Actually, it's quite aggressively advertised ... if you look in the right places. But a lot of it won't be easily understood by people not directly involved. It often appears, not in terms of attention-getting "apps" like ChatGPT, but in terms of increased speed and accuracy of things like diagnostic techniques, drug discovery, and identification of potential adverse reactions to drugs. Already, readings of radiology tests (x-rays, scans of various sorts) are being done by AI systems that are better at it than what human doctors were doing. They are finding tumors that the human physicians just don't detect. The results currently are being passed on/through human radiologists "for review".
At any rate, where I want to see game-changing advances in AI is in the field of medicine.
See above for a hint. There are also significant advances in the areas of drug discovery and drug safety (early identification of adverse effects) in which I've been personally involved, and people who worked with me continue to work on.
I want Star Trek non-invasive diagnostic and restorative medicine. NOW! I think there will be GREAT advances in human longevity, with terrific quality-of-life, the day after I die.
I can pretty much guarantee that you're already benefiting from various forms of AI if you're a patient in any reasonable medical system at this point. I know I am.

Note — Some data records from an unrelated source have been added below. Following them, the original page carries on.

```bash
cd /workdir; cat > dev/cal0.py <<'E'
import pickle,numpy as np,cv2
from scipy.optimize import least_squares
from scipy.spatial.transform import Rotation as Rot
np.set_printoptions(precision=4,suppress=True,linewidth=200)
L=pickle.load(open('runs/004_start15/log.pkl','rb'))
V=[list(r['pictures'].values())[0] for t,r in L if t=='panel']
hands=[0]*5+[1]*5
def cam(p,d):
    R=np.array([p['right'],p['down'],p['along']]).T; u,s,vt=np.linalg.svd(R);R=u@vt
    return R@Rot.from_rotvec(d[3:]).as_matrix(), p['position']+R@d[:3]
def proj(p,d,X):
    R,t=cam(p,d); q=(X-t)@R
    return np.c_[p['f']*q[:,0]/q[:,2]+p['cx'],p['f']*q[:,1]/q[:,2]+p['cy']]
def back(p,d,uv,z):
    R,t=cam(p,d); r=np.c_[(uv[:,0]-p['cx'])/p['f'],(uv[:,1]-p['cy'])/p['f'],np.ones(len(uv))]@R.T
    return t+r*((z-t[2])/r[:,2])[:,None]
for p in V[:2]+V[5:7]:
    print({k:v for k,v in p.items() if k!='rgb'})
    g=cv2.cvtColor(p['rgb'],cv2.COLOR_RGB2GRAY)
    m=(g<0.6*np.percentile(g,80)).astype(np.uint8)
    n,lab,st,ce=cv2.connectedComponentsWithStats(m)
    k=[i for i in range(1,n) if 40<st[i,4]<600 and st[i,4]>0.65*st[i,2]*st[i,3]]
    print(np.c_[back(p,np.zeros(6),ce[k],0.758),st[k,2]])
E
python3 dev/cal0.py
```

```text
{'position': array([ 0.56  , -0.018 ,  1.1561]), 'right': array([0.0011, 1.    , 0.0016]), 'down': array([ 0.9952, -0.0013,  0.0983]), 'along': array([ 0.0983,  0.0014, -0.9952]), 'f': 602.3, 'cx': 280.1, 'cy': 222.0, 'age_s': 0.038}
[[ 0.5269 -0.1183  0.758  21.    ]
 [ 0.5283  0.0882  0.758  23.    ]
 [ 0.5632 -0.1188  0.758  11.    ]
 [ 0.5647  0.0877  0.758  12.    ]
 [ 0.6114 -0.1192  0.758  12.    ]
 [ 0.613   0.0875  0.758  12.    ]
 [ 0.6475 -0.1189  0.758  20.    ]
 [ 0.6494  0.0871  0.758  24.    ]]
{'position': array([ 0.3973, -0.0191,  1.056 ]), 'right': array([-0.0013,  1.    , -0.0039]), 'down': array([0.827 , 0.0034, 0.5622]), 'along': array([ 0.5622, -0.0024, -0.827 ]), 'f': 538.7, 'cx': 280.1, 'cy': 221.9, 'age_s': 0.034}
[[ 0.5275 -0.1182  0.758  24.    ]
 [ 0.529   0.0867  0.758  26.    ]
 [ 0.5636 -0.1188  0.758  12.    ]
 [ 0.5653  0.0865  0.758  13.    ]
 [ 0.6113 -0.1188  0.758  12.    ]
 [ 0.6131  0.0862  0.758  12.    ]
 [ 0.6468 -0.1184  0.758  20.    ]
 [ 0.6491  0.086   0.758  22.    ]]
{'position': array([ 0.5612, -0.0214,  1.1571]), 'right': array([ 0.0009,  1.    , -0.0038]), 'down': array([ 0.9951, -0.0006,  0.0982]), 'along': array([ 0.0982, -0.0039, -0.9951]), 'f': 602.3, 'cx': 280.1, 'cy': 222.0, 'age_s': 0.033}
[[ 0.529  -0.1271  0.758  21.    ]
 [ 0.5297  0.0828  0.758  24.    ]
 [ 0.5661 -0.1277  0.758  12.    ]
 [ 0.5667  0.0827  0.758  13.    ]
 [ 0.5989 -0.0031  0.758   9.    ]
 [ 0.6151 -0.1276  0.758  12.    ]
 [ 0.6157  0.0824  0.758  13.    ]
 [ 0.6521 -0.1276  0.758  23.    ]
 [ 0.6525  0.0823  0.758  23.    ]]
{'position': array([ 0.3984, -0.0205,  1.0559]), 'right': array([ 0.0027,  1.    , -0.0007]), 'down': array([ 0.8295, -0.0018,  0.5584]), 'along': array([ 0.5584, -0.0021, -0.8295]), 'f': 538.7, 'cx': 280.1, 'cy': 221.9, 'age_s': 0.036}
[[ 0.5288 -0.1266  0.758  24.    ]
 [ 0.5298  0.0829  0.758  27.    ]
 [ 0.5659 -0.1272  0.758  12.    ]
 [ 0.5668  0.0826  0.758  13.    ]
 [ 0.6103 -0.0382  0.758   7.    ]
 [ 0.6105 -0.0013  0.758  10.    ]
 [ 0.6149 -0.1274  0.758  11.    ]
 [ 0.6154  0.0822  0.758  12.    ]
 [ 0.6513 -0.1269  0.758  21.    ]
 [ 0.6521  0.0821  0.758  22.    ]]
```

But virtually all of that is below the radar of anyone "not in the industry". I could generate a great bibliography for you that would cover both the theoretical and the practical/application aspects of the state of the art, but (a) you wouldn't understand it (any more than I'd understand an expert account of how to write and score an opera or symphony), and (b) you wouldn't even have straightforward access to the journal articles.

But here's a teaser for you, written primarily by someone who used to be in my research group at GSK and who is now a Director of Drug Safety ...

"The Need for Guardrails with Large Language Models in Medical Safety-Critical Settings: An Artificial Intelligence Application in the Pharmacovigilance Ecosystem" (https://www.researchgate.net/publicatio ... _Ecosystem)

In part this describes methods for improving the accuracy of LLMs in identifying drug safety signals (I.e., indications of adverse events). This version of the paper isn't even fully published yet, but is a "preprint" for the purpose of quickly getting it out into the research domain. Note that it also illustrates uses of LLMs that do not involve language translation or interactive use as in ChatGPT. LLMs aren't really about "language" in the sense that most people think of that.

Currently the biomedical domain is full of stuff like this, and even more significant applications of AI in drugs, radiation, surgery, etc. But if you aren't directly in the game, you're not seeing it -- though you may see and benefit from the results, and never know it.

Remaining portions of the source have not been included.